BROWN RICE AND SALMON PATTIES
Prep time 20 mins Cooking time 45 mins Serves 4
2 1/2 tbsp olive oil 3 spring onions, trimmed, finely chopped 2 garlic cloves, crushed 1/2 cup medium grain brown rice, cooked 415g canned red salmon, drained, skin and bones removed, flaked 2 tbsp finely chopped coriander 1/2 cup low-fat grated cheddar 125g green beans, thinly sliced 2 tbsp wholemeal plain flour 1 egg, lightly beaten 1 tbsp kecap manis Yogurt-based dipping sauce, to serve
Heat 2 tsp oil in a non-stick frying pan over medium heat. Add spring onion and garlic. Fry until onion has softened, 2 minutes. Take it off the heat and mix with cooked rice. Let it cool completely, then add salmon, coriander, cheese, beans, flour, egg and kecap manis. Season with pepper. Mix well.

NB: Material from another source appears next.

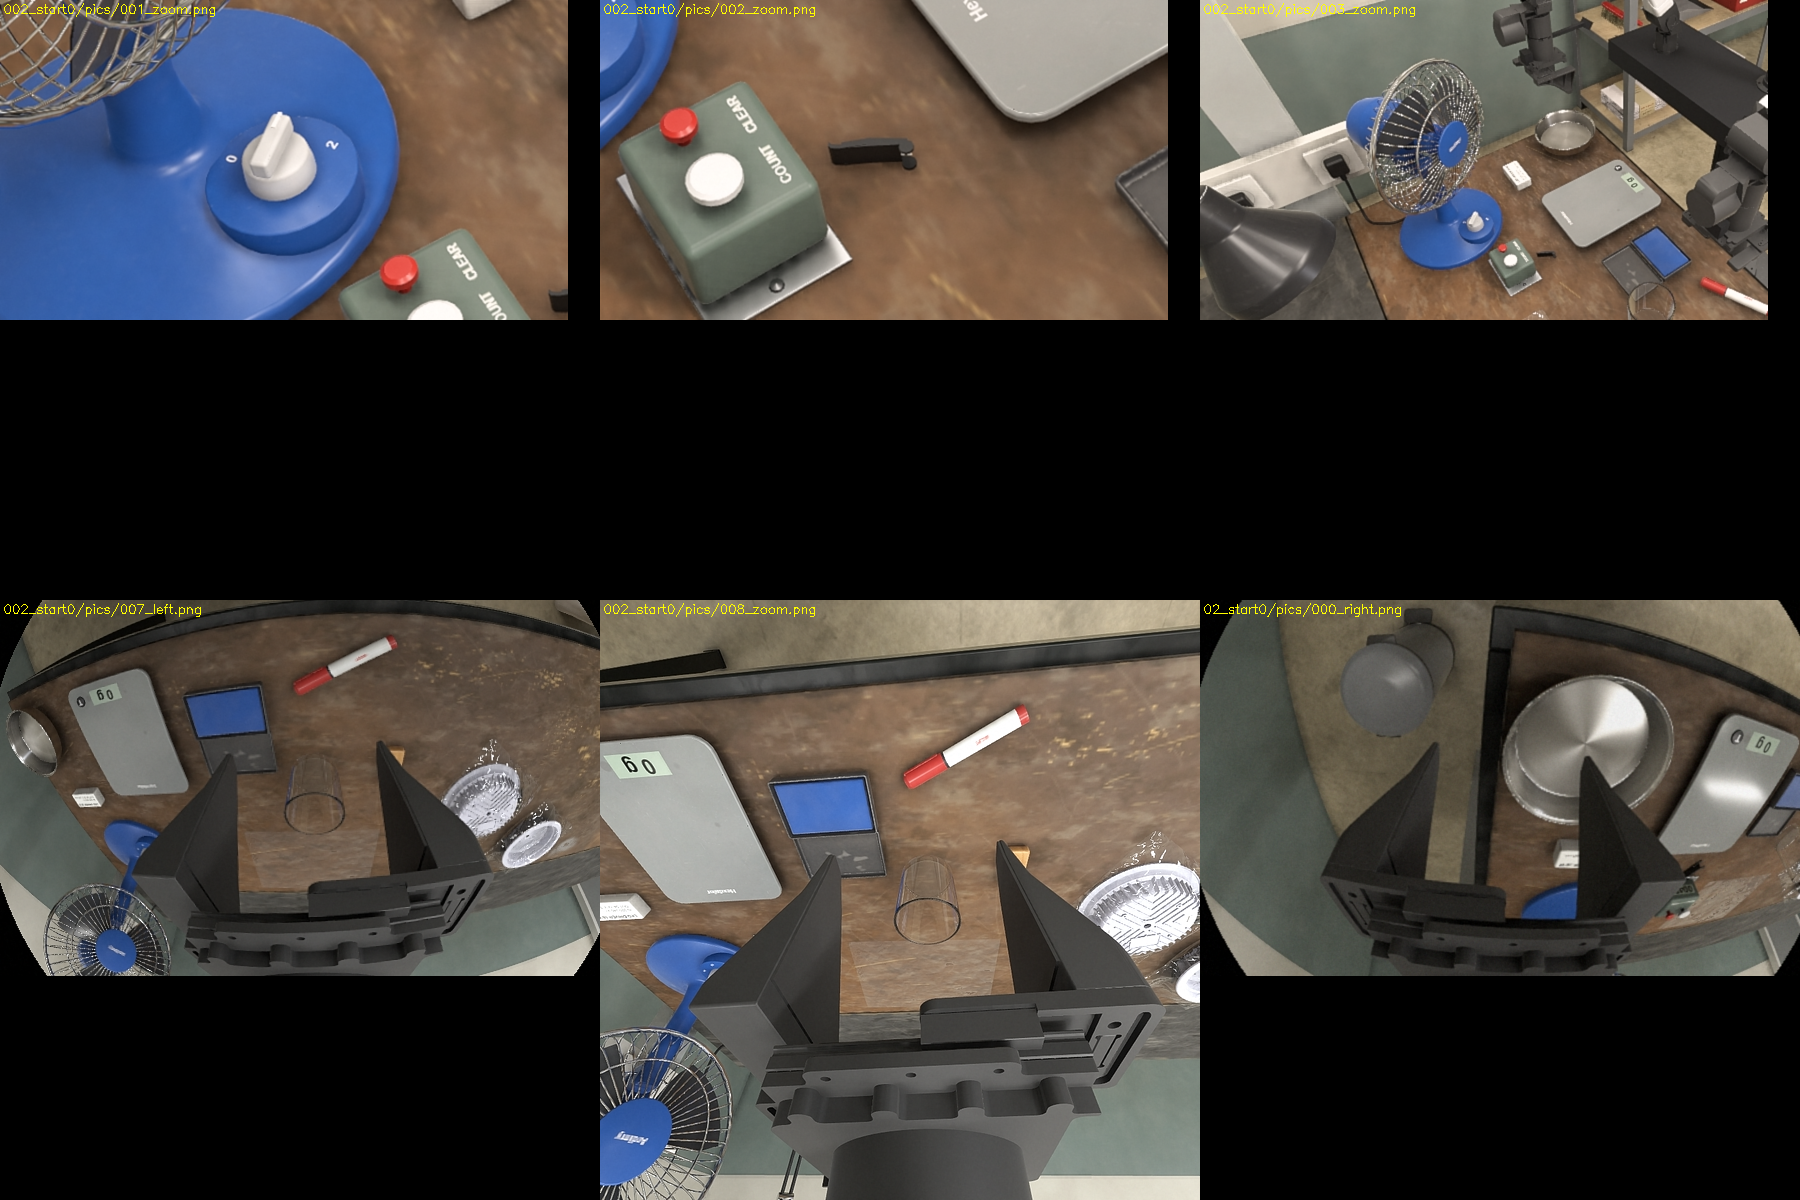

Divide the mixture into lemon-size portions and shape into patties. Place on a large tray lined with baking paper. Refrigerate for 30 minutes or until firm. Heat remaining oil in a large non-stick frying pan over medium heat. Cook patties, in batches, for 2 minutes each side or until golden.
Serve them hot with the dipping sauce.